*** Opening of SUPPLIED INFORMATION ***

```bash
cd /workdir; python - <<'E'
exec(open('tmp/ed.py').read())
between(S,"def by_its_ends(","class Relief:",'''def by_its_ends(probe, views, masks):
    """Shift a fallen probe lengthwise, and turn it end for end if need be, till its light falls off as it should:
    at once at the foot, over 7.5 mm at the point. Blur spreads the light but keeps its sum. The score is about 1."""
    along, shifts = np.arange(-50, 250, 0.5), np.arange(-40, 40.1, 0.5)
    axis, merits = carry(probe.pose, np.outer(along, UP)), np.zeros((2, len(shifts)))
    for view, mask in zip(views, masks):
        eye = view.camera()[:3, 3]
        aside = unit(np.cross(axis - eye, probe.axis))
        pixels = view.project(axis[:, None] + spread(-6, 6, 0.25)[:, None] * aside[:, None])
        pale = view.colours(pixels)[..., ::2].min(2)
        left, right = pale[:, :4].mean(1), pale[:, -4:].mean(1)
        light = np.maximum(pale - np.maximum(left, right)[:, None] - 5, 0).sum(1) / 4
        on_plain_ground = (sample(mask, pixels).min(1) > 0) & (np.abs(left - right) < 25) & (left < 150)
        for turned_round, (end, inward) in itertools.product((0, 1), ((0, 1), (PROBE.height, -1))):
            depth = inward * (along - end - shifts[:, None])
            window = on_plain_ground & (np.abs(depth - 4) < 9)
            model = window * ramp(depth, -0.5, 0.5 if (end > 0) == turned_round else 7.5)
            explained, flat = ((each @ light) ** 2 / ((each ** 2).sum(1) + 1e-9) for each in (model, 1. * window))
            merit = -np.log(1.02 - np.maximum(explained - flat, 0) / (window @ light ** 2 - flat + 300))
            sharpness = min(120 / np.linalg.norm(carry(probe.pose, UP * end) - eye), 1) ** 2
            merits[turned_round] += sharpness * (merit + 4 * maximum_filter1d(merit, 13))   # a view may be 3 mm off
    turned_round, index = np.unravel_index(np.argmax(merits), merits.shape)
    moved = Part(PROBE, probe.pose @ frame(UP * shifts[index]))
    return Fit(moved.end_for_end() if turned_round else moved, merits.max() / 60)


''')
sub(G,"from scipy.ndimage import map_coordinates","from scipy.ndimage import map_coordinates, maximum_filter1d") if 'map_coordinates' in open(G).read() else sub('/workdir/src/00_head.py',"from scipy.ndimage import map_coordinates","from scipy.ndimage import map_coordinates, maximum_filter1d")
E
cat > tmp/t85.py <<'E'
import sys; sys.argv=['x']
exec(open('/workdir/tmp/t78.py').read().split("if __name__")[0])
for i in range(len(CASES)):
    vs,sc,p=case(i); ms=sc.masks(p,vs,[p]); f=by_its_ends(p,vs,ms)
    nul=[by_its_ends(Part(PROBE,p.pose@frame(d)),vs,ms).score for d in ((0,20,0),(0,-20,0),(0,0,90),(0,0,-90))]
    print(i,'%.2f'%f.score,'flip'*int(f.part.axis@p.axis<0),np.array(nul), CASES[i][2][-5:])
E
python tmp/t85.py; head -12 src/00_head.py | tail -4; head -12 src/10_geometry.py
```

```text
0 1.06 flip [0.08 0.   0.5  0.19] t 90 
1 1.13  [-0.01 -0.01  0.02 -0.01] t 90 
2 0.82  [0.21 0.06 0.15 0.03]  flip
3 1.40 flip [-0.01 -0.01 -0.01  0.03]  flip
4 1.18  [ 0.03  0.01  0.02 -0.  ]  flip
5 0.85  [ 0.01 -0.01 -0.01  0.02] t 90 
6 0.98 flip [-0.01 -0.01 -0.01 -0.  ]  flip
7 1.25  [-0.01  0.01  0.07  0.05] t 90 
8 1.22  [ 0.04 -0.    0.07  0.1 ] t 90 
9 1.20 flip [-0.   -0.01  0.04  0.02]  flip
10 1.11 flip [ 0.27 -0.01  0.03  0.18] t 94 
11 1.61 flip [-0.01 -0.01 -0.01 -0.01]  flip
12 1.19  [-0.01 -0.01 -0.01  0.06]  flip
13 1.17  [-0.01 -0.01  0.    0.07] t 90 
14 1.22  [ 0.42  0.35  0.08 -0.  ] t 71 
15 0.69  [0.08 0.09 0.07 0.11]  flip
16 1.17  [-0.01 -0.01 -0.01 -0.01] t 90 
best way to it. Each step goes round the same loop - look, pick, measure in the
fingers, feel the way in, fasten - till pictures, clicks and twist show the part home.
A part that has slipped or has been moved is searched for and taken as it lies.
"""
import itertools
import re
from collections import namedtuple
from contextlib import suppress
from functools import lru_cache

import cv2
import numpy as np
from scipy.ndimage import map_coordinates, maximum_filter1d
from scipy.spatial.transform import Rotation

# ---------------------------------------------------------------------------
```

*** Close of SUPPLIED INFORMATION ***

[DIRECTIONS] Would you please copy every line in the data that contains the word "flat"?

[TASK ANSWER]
            explained, flat = ((each @ light) ** 2 / ((each ** 2).sum(1) + 1e-9) for each in (model, 1. * window))
            merit = -np.log(1.02 - np.maximum(explained - flat, 0) / (window @ light ** 2 - flat + 300))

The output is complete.